The impact of something massive onto the planet raised a tidal wave of broken pieces that threw us against a nearby pile. I felt the sharp points of hundreds of metal skeletons pierce my body. The pain sensors sent me so many alerts that, for an instant, my system went into hibernation, a full simulation of human shock.

When I reset, I realized that I was impaled on the hand of a robot garbage collector. My fingers twisted from side to side in positions they weren’t built for, my head turned when I least needed it, and my legs buckled under my weight. The glamor gynoid dangled from the remains of a bulldozer. Occasional sparks flew from her mangled body. I detected that her core was in hibernation.

I thought the impact had been caused by another capsule carrying another disused robot. I thought I would have to explain to it that my code would get out of control at some point and want to steal its new body to have another chance.

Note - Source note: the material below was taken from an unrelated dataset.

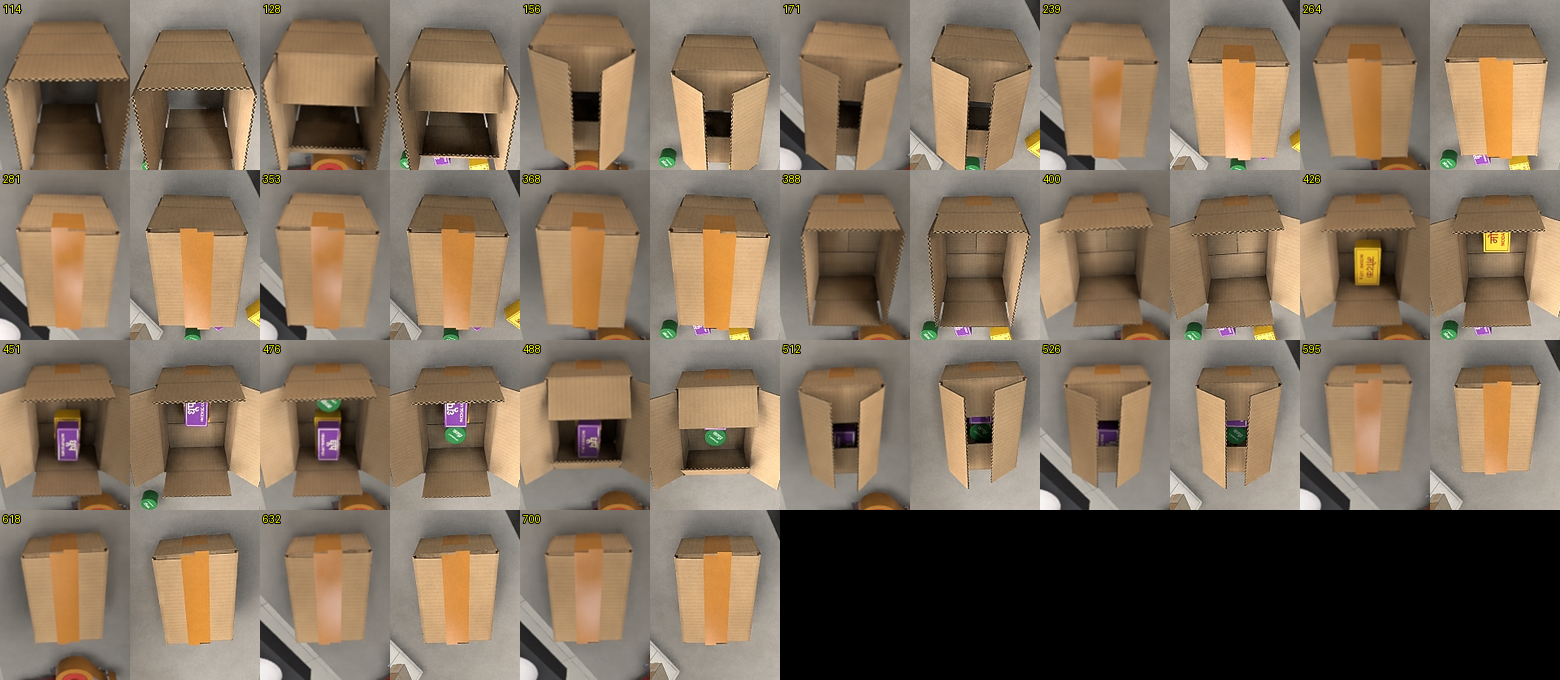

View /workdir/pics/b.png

However, it was a cargo ship that had crashed. Maybe it was intending to land and stock up on parts, but the pilot lost control.

I approached the ship, limping. I examined the casing. It was dented from the impact but was still capable of withstanding the harsh conditions of space. I connected to the vehicle and opened it.

I peeked into the cabin. A pilot laid collapsed on the control panels. A sheet of metal had severed her left arm. She was losing a lot of blood. Her COrtx implant was intact, but her brain was not, induced into a coma with the intention of conserving a backlog of energy that would allow her to survive until she was attended to. The ship’s systems revealed low fuel load and a record of garbled signals that interfered with communications, disabled navigation instruments, and caused the forced landing. The functional robots in the cemetery must have tried to catch the vehicle as it flew low in hopes of hitching a ride out. Those who caused the accident would arrive in a matter of minutes to claim the ship.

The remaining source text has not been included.